Congratulations to Colin Woodard, recipient of a 2012 George Polk Award for Education Reporting for his special report, "The profit motive behind virtual schools in Maine"

The George Polk Awards are given annually to some of the most respected names in journalism for special achievement. The national award recognizes investigative and enterprise work that is original, requires digging and resourcefulness, and brings results.

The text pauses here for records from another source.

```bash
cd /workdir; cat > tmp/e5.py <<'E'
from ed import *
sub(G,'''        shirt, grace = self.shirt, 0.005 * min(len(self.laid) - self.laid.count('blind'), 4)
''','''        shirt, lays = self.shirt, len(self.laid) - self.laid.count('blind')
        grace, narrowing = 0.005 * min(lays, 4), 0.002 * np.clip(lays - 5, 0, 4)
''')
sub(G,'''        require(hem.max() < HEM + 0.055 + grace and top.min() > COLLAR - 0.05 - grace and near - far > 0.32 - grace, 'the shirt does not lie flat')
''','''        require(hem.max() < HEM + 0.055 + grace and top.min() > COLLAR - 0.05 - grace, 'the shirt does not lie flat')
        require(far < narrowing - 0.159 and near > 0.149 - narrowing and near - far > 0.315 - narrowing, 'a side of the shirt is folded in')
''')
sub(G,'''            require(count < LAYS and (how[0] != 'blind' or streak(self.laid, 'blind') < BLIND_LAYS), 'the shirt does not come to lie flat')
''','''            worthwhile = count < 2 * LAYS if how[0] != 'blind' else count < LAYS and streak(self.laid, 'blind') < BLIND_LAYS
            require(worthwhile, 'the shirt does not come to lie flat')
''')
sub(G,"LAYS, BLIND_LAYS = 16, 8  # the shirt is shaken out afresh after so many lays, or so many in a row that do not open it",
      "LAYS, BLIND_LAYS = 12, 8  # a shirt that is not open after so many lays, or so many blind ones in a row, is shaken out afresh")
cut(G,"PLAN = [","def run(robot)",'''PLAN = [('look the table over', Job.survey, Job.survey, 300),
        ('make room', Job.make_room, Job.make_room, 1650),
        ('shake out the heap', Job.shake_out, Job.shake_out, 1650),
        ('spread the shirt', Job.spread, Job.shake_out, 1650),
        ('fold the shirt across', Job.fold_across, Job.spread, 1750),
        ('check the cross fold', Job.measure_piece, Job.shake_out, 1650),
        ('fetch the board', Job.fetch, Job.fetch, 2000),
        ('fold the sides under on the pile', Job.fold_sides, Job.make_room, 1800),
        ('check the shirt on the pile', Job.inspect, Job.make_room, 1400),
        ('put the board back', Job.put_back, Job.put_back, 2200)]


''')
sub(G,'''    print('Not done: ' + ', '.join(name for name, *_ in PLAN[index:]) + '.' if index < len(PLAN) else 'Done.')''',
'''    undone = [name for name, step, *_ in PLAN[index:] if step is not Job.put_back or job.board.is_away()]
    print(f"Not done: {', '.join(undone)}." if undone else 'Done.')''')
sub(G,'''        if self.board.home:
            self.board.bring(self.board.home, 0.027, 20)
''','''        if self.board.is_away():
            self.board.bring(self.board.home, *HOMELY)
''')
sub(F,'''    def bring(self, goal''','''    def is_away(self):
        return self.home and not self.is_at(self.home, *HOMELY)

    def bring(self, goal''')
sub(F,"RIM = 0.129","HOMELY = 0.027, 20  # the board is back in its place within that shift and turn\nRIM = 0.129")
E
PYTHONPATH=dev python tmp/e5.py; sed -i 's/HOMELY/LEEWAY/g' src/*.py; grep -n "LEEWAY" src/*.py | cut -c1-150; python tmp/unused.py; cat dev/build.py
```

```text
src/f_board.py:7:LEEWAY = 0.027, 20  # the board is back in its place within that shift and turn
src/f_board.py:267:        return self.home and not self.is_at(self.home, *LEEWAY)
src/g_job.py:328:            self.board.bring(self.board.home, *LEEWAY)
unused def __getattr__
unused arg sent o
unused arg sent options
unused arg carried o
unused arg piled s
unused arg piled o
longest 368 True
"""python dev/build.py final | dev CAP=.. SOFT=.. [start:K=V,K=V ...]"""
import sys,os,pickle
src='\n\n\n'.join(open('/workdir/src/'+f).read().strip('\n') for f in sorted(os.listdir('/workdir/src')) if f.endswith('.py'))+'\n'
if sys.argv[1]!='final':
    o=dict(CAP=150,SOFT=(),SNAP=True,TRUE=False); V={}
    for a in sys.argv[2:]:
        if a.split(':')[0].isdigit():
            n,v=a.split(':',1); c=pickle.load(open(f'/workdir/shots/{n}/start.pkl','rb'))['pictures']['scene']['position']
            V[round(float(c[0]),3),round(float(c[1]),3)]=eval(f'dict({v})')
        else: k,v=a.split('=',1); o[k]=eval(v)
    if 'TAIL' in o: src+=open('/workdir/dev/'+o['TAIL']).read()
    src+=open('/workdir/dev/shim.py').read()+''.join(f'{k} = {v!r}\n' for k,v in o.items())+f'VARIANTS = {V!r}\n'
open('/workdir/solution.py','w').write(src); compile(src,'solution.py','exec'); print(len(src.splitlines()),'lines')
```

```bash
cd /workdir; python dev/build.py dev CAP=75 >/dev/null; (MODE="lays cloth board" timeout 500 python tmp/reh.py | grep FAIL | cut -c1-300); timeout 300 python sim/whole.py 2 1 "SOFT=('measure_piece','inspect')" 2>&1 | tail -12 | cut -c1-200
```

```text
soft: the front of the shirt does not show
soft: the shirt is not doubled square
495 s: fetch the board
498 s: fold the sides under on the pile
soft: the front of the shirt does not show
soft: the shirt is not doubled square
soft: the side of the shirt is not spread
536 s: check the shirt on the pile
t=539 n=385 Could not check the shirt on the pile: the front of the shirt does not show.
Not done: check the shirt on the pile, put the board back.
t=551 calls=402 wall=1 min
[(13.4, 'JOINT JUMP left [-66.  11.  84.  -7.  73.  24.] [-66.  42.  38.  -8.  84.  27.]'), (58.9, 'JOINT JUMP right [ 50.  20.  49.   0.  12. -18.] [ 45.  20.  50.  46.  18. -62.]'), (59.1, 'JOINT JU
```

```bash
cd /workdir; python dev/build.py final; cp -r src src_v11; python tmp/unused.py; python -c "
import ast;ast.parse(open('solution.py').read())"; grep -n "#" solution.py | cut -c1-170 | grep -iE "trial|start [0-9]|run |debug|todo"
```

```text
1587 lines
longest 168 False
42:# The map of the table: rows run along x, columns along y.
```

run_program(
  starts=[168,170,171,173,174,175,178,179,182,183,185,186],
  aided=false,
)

Previous recipients have included Edward R. Murrow, Carl Bernstein, David Halberstam, I.F. Stone, Gay Talese and Walter Cronkite. The awards were established by Long Island University in 1949 to commemorate Polk, a CBS correspondent murdered the year before while covering the Greek Civil War.

About Colin

Maine native Colin Woodard is the Portland Press Herald/Maine Sunday Telegram's State and National Affairs Writer, concentrating on investigative projects and magazine-style features. He has reported from more than fifty countries and six continents as a foreign correspondent. He is the author of four books including the award-winning American Nations: A History of the Eleven Rival Regional Cultures of North America and The Republic of Pirates, which is the basis of the forthcoming NBC drama "Crossbones". His work has appeared in dozens of major publications, including The Economist, Smithsonian, the Washington Post, and Bloomberg View.